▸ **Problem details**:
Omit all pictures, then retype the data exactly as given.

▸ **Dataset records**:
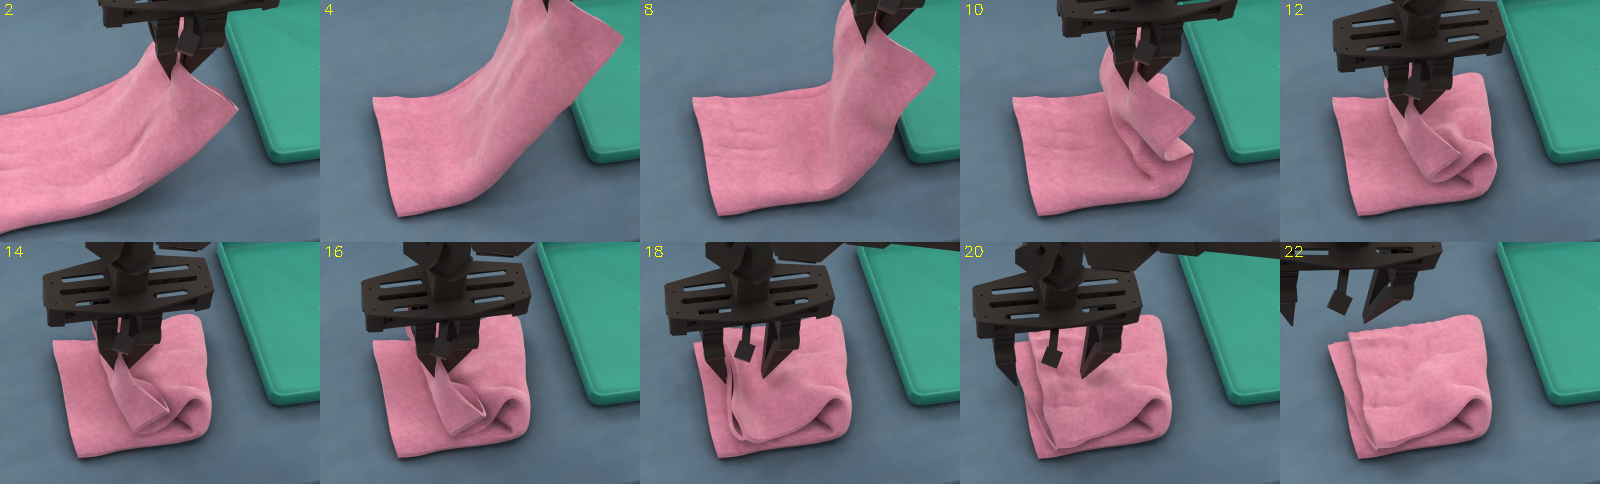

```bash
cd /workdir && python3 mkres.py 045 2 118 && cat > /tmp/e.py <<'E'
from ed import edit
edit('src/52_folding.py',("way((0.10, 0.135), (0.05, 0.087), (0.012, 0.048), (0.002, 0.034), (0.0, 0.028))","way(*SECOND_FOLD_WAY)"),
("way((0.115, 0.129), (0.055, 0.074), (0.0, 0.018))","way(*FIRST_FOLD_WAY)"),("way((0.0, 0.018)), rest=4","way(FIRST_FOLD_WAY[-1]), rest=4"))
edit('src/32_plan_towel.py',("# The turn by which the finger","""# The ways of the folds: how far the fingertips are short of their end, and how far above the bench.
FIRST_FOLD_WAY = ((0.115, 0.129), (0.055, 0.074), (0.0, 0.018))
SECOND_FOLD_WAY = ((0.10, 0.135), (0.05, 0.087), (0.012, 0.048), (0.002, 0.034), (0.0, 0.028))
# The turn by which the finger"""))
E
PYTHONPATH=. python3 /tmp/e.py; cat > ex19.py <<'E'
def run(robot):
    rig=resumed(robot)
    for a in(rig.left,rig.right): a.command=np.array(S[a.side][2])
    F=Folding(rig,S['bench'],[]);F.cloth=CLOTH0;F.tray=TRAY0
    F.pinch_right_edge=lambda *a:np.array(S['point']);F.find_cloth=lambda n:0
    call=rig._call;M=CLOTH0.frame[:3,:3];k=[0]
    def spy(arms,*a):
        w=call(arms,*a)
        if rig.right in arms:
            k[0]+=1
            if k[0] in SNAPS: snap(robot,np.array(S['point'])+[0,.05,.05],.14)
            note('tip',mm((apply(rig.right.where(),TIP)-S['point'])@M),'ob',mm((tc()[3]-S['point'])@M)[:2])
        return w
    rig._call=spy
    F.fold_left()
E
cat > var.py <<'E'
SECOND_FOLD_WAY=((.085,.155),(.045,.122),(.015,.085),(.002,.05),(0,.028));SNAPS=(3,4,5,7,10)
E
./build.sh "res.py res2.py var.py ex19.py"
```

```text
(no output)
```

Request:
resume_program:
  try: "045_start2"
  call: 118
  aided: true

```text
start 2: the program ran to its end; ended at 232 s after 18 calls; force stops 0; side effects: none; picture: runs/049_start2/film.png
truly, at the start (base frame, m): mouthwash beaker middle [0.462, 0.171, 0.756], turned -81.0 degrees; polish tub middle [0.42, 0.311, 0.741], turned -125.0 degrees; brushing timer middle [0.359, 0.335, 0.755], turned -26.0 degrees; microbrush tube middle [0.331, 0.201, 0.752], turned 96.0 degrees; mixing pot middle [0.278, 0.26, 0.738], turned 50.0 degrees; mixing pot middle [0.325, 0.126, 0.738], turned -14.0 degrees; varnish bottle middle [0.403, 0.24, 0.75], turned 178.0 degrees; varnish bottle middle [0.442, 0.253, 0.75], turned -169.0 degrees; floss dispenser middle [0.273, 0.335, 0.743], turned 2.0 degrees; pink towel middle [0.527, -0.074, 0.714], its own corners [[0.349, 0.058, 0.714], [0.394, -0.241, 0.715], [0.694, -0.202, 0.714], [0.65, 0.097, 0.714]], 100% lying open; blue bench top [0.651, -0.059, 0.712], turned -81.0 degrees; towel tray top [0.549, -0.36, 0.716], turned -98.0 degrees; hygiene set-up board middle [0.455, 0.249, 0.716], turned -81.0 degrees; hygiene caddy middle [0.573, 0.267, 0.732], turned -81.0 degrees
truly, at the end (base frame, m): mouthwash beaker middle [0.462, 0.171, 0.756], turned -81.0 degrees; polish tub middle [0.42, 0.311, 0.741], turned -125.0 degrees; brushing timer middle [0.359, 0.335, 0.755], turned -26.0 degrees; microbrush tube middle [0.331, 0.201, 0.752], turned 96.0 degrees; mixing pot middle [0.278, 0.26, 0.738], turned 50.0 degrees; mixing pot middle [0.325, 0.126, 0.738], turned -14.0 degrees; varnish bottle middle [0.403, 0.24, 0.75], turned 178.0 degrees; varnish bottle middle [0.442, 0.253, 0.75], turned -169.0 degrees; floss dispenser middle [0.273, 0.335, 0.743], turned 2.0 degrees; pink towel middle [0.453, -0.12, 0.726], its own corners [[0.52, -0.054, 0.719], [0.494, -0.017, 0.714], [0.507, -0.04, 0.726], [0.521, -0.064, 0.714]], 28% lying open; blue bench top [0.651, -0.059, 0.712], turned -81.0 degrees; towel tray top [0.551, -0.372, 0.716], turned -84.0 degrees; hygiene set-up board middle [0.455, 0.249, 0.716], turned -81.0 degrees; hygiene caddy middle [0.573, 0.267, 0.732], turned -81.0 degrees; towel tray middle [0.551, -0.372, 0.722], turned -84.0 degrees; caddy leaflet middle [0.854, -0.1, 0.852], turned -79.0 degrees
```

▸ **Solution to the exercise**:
```bash
cd /workdir && python3 mkres.py 045 2 118 && cat > /tmp/e.py <<'E'
from ed import edit
edit('src/52_folding.py',("way((0.10, 0.135), (0.05, 0.087), (0.012, 0.048), (0.002, 0.034), (0.0, 0.028))","way(*SECOND_FOLD_WAY)"),
("way((0.115, 0.129), (0.055, 0.074), (0.0, 0.018))","way(*FIRST_FOLD_WAY)"),("way((0.0, 0.018)), rest=4","way(FIRST_FOLD_WAY[-1]), rest=4"))
edit('src/32_plan_towel.py',("# The turn by which the finger","""# The ways of the folds: how far the fingertips are short of their end, and how far above the bench.
FIRST_FOLD_WAY = ((0.115, 0.129), (0.055, 0.074), (0.0, 0.018))
SECOND_FOLD_WAY = ((0.10, 0.135), (0.05, 0.087), (0.012, 0.048), (0.002, 0.034), (0.0, 0.028))
# The turn by which the finger"""))
E
PYTHONPATH=. python3 /tmp/e.py; cat > ex19.py <<'E'
def run(robot):
    rig=resumed(robot)
    for a in(rig.left,rig.right): a.command=np.array(S[a.side][2])
    F=Folding(rig,S['bench'],[]);F.cloth=CLOTH0;F.tray=TRAY0
    F.pinch_right_edge=lambda *a:np.array(S['point']);F.find_cloth=lambda n:0
    call=rig._call;M=CLOTH0.frame[:3,:3];k=[0]
    def spy(arms,*a):
        w=call(arms,*a)
        if rig.right in arms:
            k[0]+=1
            if k[0] in SNAPS: snap(robot,np.array(S['point'])+[0,.05,.05],.14)
            note('tip',mm((apply(rig.right.where(),TIP)-S['point'])@M),'ob',mm((tc()[3]-S['point'])@M)[:2])
        return w
    rig._call=spy
    F.fold_left()
E
cat > var.py <<'E'
SECOND_FOLD_WAY=((.085,.155),(.045,.122),(.015,.085),(.002,.05),(0,.028));SNAPS=(3,4,5,7,10)
E
./build.sh "res.py res2.py var.py ex19.py"
```

```text
(no output)
```

Request:
resume_program:
  try: "045_start2"
  call: 118
  aided: true

```text
start 2: the program ran to its end; ended at 232 s after 18 calls; force stops 0; side effects: none; picture: runs/049_start2/film.png
truly, at the start (base frame, m): mouthwash beaker middle [0.462, 0.171, 0.756], turned -81.0 degrees; polish tub middle [0.42, 0.311, 0.741], turned -125.0 degrees; brushing timer middle [0.359, 0.335, 0.755], turned -26.0 degrees; microbrush tube middle [0.331, 0.201, 0.752], turned 96.0 degrees; mixing pot middle [0.278, 0.26, 0.738], turned 50.0 degrees; mixing pot middle [0.325, 0.126, 0.738], turned -14.0 degrees; varnish bottle middle [0.403, 0.24, 0.75], turned 178.0 degrees; varnish bottle middle [0.442, 0.253, 0.75], turned -169.0 degrees; floss dispenser middle [0.273, 0.335, 0.743], turned 2.0 degrees; pink towel middle [0.527, -0.074, 0.714], its own corners [[0.349, 0.058, 0.714], [0.394, -0.241, 0.715], [0.694, -0.202, 0.714], [0.65, 0.097, 0.714]], 100% lying open; blue bench top [0.651, -0.059, 0.712], turned -81.0 degrees; towel tray top [0.549, -0.36, 0.716], turned -98.0 degrees; hygiene set-up board middle [0.455, 0.249, 0.716], turned -81.0 degrees; hygiene caddy middle [0.573, 0.267, 0.732], turned -81.0 degrees
truly, at the end (base frame, m): mouthwash beaker middle [0.462, 0.171, 0.756], turned -81.0 degrees; polish tub middle [0.42, 0.311, 0.741], turned -125.0 degrees; brushing timer middle [0.359, 0.335, 0.755], turned -26.0 degrees; microbrush tube middle [0.331, 0.201, 0.752], turned 96.0 degrees; mixing pot middle [0.278, 0.26, 0.738], turned 50.0 degrees; mixing pot middle [0.325, 0.126, 0.738], turned -14.0 degrees; varnish bottle middle [0.403, 0.24, 0.75], turned 178.0 degrees; varnish bottle middle [0.442, 0.253, 0.75], turned -169.0 degrees; floss dispenser middle [0.273, 0.335, 0.743], turned 2.0 degrees; pink towel middle [0.453, -0.12, 0.726], its own corners [[0.52, -0.054, 0.719], [0.494, -0.017, 0.714], [0.507, -0.04, 0.726], [0.521, -0.064, 0.714]], 28% lying open; blue bench top [0.651, -0.059, 0.712], turned -81.0 degrees; towel tray top [0.551, -0.372, 0.716], turned -84.0 degrees; hygiene set-up board middle [0.455, 0.249, 0.716], turned -81.0 degrees; hygiene caddy middle [0.573, 0.267, 0.732], turned -81.0 degrees; towel tray middle [0.551, -0.372, 0.722], turned -84.0 degrees; caddy leaflet middle [0.854, -0.1, 0.852], turned -79.0 degrees
```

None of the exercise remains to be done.